The inhibition of growth and cozymase synthesis in bacteria by halogen-substituted nicotinic acids

Abstract

The growth of Lactobacillus arabinosus, Staphylococcus aureus, Proteus vulgaris and Escherichia coli is inhibited by the 5 halogeno nicotinic acids in the following order of effectiveness: 5-fluoronicotinic acid > 5-chloronicotinic acid>5-bromonicotinic acid>2-and 6-fluoronicotinic acids. The inhibition is reversed competitively by nicotinic acid, nicotinamide and cozymase. The acceleration of glycolysis by nicotinic acid in washed suspensions of L. arabinosus and S. aureus is inhibited by 5-fluoronicotinic acid; acceleration by cozymase in L. arabinosus is not inhibited. 5-Fluoronicotinic acid caused similar effects on the acceleration of O2 uptake of P. vulgaris by nicotinic acid and its derivatives. Cozymase synthesis from nicotinic acid, nicotinamide, nicotinamide riboside, and to a lesser degree nicotinamide ribonucleotide, is inhibited by 5-fluoronicotinic acid in L. arabinosus. Cozymase uptake is not inhibited. A similar inhibition of synthesis of cozymase from nicotinic acid, nicotinamide and nicotinamide ribonucleotide was found in S. aureus. The inhibition is competitive when inhibitor and metabolite are added simultaneously, but non-competitive when inhibitor is added before metabolite. The magnitude of the inhibition of cozymase synthesis from nicotinic acid in L. arabinosus and S. aureus was increased at least 10-fold by prior incubation of the cells with the inhibitor.
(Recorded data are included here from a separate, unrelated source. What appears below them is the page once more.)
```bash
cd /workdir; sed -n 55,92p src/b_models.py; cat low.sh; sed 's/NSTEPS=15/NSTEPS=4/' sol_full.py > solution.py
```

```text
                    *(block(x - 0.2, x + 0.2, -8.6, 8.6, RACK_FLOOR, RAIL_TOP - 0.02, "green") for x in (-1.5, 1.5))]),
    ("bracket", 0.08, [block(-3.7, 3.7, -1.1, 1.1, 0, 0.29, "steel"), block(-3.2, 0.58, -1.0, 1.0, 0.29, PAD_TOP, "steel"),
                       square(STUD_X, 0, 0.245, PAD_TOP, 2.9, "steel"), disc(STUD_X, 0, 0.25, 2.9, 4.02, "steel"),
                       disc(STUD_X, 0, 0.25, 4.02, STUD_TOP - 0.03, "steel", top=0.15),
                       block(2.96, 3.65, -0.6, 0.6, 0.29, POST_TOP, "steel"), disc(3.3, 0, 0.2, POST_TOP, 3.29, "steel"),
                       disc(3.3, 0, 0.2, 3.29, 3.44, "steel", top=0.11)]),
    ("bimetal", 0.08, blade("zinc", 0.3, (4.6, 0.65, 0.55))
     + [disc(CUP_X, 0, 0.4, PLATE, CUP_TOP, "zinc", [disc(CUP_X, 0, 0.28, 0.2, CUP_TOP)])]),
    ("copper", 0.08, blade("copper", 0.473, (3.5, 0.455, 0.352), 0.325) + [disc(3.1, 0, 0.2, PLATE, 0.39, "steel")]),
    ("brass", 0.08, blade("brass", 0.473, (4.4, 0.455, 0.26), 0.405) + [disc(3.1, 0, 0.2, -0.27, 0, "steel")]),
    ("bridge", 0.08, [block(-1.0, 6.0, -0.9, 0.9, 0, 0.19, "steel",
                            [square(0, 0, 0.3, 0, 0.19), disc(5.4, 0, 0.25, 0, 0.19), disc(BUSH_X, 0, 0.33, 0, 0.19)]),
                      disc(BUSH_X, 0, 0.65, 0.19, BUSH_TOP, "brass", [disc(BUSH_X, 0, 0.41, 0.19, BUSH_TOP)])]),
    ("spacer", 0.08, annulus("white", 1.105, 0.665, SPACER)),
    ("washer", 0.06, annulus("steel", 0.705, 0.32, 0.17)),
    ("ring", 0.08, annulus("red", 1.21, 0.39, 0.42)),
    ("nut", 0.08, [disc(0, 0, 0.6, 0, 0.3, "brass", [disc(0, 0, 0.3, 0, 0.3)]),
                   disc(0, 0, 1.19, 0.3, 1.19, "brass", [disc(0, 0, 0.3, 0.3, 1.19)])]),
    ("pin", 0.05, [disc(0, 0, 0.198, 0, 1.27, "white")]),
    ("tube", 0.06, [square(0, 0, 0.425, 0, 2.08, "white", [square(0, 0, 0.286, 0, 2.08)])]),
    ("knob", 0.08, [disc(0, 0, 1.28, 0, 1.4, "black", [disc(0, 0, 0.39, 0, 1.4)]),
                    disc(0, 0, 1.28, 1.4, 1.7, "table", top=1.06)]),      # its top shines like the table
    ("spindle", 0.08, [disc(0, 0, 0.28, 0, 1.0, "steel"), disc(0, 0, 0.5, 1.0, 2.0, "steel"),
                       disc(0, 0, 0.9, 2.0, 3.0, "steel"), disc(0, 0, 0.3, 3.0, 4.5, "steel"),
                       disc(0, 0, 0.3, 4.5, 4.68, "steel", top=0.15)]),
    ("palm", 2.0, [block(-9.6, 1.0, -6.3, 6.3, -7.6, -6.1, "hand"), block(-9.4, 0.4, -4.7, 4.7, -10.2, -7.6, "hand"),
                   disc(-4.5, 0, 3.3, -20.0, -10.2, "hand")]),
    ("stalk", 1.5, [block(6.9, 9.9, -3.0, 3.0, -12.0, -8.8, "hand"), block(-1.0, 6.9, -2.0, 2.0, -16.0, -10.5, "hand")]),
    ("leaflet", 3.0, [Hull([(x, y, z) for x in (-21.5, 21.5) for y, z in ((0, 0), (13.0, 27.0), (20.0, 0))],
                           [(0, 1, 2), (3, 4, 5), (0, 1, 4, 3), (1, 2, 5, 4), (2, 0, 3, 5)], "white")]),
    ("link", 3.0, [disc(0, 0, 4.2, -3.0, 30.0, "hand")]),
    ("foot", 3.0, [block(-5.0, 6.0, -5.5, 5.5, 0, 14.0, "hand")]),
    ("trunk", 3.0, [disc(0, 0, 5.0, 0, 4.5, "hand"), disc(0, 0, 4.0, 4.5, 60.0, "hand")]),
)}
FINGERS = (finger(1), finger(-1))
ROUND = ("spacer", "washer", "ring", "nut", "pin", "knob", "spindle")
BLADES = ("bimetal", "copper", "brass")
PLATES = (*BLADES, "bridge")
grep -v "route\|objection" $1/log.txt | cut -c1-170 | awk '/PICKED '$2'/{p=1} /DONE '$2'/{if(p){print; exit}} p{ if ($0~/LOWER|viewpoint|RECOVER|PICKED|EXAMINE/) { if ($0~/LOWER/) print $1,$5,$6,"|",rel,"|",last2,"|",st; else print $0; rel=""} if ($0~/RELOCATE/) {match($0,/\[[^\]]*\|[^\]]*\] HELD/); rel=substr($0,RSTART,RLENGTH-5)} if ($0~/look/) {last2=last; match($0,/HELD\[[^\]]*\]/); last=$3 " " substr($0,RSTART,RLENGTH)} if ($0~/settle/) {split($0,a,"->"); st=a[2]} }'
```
During the incubation the inhibitor was taken up and bound by the cells. The uptake of 5-fluoronicotinic acid is dependent on the presence of a concomitant glycolytic reaction. It is suggested that 5-fluoronicotinic acid inhibits several steps in the synthesis of cozymase, possibly by being metabolized along the synthetic route.